GODRICH: They had to have a place in the movie because they’re so important as sort of legends of Toronto music with bands and stuff. And in that way, it was great to be able to bring friends in, leave them with a problem to solve, and know that they’re going to come up with something great.
WRIGHT: I remember Kevin Drew from Broken Social Scene called me and said, “Hey, we’re doing the songs, and have you cast the kid who’s going to sing these?” And I said, “Well, actually, I have. His name’s Eric Knudson.” And he goes, “Is there a way that he can come to the studio and do it with us? It would be so much easier.” And I called Eric Knudson, who was in Toronto.
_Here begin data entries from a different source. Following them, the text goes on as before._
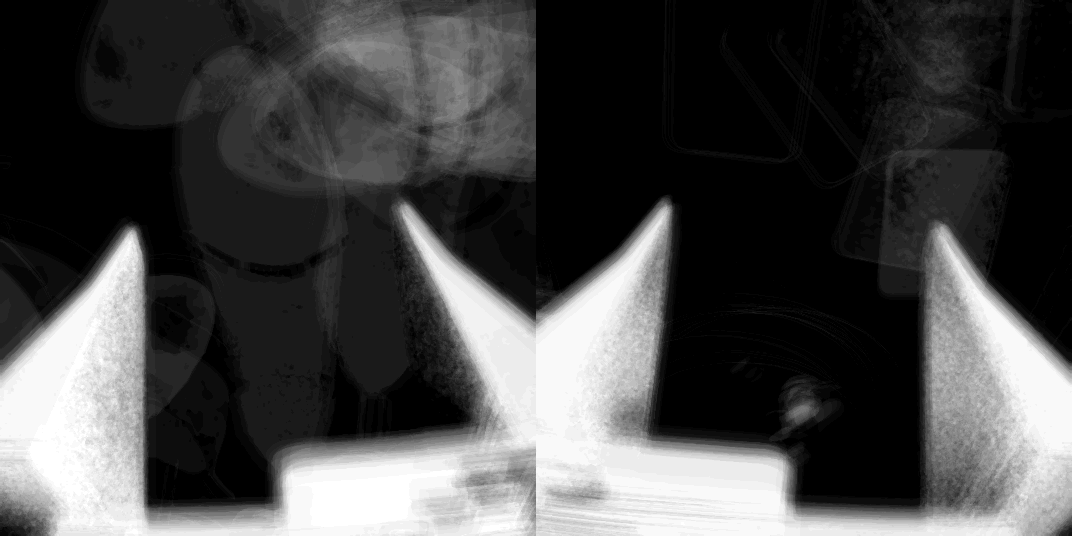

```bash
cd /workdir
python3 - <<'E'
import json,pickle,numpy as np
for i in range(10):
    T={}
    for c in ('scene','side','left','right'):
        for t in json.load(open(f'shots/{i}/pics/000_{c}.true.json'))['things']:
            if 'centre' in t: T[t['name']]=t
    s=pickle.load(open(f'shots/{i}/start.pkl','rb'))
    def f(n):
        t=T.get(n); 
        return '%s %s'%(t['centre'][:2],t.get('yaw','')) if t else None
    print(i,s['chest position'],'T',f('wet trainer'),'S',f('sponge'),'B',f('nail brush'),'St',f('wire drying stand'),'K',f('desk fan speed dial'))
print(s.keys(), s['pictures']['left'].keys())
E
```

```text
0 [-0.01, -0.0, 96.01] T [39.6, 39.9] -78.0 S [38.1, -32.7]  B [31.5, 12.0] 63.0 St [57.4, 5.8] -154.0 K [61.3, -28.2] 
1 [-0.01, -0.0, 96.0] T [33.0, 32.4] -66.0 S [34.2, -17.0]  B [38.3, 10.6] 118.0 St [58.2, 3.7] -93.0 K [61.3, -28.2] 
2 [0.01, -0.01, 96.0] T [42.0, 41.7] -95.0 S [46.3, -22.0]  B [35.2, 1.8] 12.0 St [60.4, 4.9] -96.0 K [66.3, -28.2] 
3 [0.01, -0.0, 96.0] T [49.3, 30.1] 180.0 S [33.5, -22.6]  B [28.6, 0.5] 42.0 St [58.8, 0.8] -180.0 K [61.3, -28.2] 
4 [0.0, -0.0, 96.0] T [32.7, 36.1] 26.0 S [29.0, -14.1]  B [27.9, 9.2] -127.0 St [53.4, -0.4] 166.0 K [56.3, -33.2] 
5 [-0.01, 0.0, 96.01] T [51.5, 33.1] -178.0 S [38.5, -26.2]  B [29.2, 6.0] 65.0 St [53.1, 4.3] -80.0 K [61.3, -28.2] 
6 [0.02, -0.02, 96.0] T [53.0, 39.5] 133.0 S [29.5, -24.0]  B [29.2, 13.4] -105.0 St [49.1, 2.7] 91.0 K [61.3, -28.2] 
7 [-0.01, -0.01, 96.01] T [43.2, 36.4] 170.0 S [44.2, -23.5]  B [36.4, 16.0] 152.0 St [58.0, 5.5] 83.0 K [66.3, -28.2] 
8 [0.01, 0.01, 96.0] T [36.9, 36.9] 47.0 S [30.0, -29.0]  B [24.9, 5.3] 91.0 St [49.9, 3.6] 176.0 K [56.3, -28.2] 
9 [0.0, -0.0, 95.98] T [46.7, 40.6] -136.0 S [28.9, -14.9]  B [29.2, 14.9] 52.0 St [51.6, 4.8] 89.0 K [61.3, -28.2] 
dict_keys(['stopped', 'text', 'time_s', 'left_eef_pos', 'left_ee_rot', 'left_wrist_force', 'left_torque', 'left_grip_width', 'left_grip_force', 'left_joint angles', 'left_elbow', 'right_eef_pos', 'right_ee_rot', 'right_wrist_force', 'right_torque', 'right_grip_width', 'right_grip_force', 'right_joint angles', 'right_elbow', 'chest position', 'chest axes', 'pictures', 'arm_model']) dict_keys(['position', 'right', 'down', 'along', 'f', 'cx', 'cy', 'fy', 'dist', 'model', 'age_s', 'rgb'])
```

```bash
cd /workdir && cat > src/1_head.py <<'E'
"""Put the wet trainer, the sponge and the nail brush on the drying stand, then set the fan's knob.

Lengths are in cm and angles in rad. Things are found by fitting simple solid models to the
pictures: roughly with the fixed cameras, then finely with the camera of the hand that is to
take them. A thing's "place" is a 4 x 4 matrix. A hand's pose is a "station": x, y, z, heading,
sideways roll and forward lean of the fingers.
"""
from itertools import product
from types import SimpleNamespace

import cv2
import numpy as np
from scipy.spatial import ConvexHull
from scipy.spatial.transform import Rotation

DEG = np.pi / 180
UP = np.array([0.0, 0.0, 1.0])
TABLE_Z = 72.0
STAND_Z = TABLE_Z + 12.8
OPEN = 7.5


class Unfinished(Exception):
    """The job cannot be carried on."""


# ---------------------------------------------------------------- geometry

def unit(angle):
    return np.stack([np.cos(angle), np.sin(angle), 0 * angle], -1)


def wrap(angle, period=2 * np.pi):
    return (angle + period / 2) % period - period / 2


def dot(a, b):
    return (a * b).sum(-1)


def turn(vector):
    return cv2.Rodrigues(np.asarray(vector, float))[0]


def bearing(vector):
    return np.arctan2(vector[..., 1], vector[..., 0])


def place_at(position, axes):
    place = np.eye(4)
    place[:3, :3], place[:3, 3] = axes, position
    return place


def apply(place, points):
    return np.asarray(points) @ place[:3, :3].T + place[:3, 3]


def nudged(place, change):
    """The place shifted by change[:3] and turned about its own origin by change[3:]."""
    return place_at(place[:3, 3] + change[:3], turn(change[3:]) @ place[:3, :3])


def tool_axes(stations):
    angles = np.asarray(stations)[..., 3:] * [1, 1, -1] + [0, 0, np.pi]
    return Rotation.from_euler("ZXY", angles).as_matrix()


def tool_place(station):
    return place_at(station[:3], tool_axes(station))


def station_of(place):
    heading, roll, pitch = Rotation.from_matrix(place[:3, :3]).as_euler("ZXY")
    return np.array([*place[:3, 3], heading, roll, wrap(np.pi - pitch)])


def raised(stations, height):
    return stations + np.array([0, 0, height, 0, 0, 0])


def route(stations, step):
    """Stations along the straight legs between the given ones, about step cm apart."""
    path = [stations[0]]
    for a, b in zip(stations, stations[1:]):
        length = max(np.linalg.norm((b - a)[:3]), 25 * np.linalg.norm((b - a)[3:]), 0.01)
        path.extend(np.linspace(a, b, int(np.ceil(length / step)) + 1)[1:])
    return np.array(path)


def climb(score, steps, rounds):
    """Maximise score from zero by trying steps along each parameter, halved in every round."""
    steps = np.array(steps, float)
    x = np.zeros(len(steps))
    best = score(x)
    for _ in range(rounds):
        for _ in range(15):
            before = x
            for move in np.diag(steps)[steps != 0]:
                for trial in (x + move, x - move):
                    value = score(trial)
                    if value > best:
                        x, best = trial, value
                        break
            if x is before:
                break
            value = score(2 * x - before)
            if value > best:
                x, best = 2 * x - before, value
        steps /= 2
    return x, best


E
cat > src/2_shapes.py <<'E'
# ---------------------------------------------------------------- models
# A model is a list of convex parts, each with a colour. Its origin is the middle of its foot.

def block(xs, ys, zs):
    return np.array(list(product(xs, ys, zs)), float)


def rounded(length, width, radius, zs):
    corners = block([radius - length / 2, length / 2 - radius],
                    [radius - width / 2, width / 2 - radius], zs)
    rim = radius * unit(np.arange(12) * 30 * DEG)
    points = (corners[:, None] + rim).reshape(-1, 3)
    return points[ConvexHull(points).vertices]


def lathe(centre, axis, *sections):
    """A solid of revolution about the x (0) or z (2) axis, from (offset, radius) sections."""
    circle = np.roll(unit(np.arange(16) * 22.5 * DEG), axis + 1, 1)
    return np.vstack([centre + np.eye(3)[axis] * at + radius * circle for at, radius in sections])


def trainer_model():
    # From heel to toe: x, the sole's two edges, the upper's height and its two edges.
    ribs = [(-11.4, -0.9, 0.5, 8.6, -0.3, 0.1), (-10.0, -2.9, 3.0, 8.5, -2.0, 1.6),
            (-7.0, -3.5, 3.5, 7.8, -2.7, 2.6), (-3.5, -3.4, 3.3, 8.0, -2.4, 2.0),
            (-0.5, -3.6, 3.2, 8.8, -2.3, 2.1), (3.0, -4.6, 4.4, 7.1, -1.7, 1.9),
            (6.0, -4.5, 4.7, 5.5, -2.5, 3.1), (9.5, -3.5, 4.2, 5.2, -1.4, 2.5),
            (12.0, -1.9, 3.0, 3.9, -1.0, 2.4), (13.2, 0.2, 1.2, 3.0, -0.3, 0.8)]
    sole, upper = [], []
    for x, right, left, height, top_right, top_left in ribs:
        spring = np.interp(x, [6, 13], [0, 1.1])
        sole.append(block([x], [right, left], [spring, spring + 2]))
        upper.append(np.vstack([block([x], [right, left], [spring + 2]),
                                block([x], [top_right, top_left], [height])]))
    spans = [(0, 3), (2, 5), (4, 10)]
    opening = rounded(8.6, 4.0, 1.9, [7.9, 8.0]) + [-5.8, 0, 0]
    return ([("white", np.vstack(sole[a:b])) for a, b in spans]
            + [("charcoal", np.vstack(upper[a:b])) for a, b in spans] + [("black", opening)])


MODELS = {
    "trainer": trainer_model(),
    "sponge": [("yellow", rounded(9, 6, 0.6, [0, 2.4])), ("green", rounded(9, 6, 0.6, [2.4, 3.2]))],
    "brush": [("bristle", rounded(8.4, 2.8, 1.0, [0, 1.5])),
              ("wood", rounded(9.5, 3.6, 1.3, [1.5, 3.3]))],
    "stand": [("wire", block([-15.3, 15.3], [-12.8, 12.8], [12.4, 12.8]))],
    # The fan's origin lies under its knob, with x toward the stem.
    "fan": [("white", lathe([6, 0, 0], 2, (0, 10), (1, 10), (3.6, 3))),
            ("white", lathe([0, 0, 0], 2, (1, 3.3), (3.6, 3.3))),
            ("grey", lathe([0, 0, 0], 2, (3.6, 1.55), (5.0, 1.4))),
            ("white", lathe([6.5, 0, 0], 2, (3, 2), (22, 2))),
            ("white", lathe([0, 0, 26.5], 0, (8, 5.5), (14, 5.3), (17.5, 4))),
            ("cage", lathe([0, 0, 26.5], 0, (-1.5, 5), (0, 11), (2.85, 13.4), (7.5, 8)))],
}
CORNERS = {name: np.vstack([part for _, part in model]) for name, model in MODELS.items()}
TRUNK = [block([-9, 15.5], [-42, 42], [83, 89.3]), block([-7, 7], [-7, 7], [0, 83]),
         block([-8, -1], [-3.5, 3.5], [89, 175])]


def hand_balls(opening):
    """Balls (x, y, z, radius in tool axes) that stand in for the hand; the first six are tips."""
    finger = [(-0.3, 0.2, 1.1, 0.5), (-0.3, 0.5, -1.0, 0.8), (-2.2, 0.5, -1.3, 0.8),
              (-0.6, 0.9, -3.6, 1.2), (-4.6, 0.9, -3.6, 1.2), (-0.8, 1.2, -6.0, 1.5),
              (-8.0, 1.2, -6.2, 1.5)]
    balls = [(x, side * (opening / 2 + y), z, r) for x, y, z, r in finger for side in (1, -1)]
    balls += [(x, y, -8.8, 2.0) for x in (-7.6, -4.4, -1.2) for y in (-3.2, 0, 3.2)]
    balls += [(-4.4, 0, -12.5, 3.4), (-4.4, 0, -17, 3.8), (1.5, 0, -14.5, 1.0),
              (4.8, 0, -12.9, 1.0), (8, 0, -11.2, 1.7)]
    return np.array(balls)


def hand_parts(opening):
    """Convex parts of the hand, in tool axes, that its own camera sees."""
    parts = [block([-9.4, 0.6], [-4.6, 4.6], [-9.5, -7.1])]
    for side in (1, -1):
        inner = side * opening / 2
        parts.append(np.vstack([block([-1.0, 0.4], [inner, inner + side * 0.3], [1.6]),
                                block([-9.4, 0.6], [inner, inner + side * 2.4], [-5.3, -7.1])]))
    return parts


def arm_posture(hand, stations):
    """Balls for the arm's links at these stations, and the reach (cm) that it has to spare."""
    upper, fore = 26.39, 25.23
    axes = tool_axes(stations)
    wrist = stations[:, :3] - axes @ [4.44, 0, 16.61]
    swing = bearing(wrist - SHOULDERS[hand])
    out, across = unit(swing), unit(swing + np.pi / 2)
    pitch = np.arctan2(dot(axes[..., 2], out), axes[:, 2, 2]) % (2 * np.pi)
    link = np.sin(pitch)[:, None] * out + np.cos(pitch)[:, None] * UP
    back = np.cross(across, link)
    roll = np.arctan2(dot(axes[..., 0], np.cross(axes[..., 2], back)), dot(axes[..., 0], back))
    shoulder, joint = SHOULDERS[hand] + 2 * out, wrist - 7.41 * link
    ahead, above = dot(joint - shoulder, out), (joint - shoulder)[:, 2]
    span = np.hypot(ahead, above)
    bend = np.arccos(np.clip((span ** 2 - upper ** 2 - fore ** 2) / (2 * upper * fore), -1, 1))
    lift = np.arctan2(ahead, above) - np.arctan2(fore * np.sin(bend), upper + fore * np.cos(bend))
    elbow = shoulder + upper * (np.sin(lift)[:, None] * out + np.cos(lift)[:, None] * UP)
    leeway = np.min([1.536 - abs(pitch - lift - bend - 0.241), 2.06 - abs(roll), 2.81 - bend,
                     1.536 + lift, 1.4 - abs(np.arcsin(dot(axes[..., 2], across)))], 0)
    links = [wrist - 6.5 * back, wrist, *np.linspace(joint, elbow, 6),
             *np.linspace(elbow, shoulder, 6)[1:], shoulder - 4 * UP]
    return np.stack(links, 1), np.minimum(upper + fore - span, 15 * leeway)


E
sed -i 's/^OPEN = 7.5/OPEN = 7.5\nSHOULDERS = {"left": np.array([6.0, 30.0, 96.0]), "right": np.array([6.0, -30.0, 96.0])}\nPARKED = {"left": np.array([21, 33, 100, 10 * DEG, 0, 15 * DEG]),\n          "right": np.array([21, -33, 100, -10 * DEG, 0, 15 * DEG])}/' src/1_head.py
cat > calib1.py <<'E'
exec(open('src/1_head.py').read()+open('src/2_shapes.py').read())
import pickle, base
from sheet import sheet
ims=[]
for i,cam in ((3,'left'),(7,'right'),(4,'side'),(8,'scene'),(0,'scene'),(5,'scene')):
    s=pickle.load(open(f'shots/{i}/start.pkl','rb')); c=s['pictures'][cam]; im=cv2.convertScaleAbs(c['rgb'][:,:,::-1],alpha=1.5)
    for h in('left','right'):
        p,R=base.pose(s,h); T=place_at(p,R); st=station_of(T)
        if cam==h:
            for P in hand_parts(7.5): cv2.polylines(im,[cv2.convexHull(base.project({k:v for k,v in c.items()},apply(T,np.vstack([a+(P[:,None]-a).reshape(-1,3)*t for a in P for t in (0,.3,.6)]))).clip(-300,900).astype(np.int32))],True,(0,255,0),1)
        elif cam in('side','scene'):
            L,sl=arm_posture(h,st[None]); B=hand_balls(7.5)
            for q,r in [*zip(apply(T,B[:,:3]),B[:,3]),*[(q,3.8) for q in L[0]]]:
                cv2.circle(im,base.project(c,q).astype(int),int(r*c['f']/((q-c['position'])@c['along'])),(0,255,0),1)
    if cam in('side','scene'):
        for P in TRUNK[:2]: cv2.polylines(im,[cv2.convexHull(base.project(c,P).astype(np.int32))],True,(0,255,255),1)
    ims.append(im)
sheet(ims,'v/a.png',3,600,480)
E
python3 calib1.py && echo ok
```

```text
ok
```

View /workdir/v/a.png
And he was very young. I think he was about 19 or 20. But I called Eric and said, “Hey, Eric. Do you know the band Broken Social Scene?” And he goes, “Uh, yeah. It’s only my favorite band ever.” And I said, “Well, how do you feel about going into the studio with them right now and recording the songs for the film?” And so he did. And he actually went in that afternoon and just did the vocals with them. And then he was just sort of hanging out with his favorite band.
Clash at Demonhead
Metric’s history with Scott Pilgrim begins well before the film. When O’Malley was creating the books, he actually drew Envy Adams as partially being based on (but not entirely) Metric lead singer Emily Haines. So, it would only make sense that all would come full circle when it was time to find who would bring The Clash at Demonhead to life.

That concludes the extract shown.